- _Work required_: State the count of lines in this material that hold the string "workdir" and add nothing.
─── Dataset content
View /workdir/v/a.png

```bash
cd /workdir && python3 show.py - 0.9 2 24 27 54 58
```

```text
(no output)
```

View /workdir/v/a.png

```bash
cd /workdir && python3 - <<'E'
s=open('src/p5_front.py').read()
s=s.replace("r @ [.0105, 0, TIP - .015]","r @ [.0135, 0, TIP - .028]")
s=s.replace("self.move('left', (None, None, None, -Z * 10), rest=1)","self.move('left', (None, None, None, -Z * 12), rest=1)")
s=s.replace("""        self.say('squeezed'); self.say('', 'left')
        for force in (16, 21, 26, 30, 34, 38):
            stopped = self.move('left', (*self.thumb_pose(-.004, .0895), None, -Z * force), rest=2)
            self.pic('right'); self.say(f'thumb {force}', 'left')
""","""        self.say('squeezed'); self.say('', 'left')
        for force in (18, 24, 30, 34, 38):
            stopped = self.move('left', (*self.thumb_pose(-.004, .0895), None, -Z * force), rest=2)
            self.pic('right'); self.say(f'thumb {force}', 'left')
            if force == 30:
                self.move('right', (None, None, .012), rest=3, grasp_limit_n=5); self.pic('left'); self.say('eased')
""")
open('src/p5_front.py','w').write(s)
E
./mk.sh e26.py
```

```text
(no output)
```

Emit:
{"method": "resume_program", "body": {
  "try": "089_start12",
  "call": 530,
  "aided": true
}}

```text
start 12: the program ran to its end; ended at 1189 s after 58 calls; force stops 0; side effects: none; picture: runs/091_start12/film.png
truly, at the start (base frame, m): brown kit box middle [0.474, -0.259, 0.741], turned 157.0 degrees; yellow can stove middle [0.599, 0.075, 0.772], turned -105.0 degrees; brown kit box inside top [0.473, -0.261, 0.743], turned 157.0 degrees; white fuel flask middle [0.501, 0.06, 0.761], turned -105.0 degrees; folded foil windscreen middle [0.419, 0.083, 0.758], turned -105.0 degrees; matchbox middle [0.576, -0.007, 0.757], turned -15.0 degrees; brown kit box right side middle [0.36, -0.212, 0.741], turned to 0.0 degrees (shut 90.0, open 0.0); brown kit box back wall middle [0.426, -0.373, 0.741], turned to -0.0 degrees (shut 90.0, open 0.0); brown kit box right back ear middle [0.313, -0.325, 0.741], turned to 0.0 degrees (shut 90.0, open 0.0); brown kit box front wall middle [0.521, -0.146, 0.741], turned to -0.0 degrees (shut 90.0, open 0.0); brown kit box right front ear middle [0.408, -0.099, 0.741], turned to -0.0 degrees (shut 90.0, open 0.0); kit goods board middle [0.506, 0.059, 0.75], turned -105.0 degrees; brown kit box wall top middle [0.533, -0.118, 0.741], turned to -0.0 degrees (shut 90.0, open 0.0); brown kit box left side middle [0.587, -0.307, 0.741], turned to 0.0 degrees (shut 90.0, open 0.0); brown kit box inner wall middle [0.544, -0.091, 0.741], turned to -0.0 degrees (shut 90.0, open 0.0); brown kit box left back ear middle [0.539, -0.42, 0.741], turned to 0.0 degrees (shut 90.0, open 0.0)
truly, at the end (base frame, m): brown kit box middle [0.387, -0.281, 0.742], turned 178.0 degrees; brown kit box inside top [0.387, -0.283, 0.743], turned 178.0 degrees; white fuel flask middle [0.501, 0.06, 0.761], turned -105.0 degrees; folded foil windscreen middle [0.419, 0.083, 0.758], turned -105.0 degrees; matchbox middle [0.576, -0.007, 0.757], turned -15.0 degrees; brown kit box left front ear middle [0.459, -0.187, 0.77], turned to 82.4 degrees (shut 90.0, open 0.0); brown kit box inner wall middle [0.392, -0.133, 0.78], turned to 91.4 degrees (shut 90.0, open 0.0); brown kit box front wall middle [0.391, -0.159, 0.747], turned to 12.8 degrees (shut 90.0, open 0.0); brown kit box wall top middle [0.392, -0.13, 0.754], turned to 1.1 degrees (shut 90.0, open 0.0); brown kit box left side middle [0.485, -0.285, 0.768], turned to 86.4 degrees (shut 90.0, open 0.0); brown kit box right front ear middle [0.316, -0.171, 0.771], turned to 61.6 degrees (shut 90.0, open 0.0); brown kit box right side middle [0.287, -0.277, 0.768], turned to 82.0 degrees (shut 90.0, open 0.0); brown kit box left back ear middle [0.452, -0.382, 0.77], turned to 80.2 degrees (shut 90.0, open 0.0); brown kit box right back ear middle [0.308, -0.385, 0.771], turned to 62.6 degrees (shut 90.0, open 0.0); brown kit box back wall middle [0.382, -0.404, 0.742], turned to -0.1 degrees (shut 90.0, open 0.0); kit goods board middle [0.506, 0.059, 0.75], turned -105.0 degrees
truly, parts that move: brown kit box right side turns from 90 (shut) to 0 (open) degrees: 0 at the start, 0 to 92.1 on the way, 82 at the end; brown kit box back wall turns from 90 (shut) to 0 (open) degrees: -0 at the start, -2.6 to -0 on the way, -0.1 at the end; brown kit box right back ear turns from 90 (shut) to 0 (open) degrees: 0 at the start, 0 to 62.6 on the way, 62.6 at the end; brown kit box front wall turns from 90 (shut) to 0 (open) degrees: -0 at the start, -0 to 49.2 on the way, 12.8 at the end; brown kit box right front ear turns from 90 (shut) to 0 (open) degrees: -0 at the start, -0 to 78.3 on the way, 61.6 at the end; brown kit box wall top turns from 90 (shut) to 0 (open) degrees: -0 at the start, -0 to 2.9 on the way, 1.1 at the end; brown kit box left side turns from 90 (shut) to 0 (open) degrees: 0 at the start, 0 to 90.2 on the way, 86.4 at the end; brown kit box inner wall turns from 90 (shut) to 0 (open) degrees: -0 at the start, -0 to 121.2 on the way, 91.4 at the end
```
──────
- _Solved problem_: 4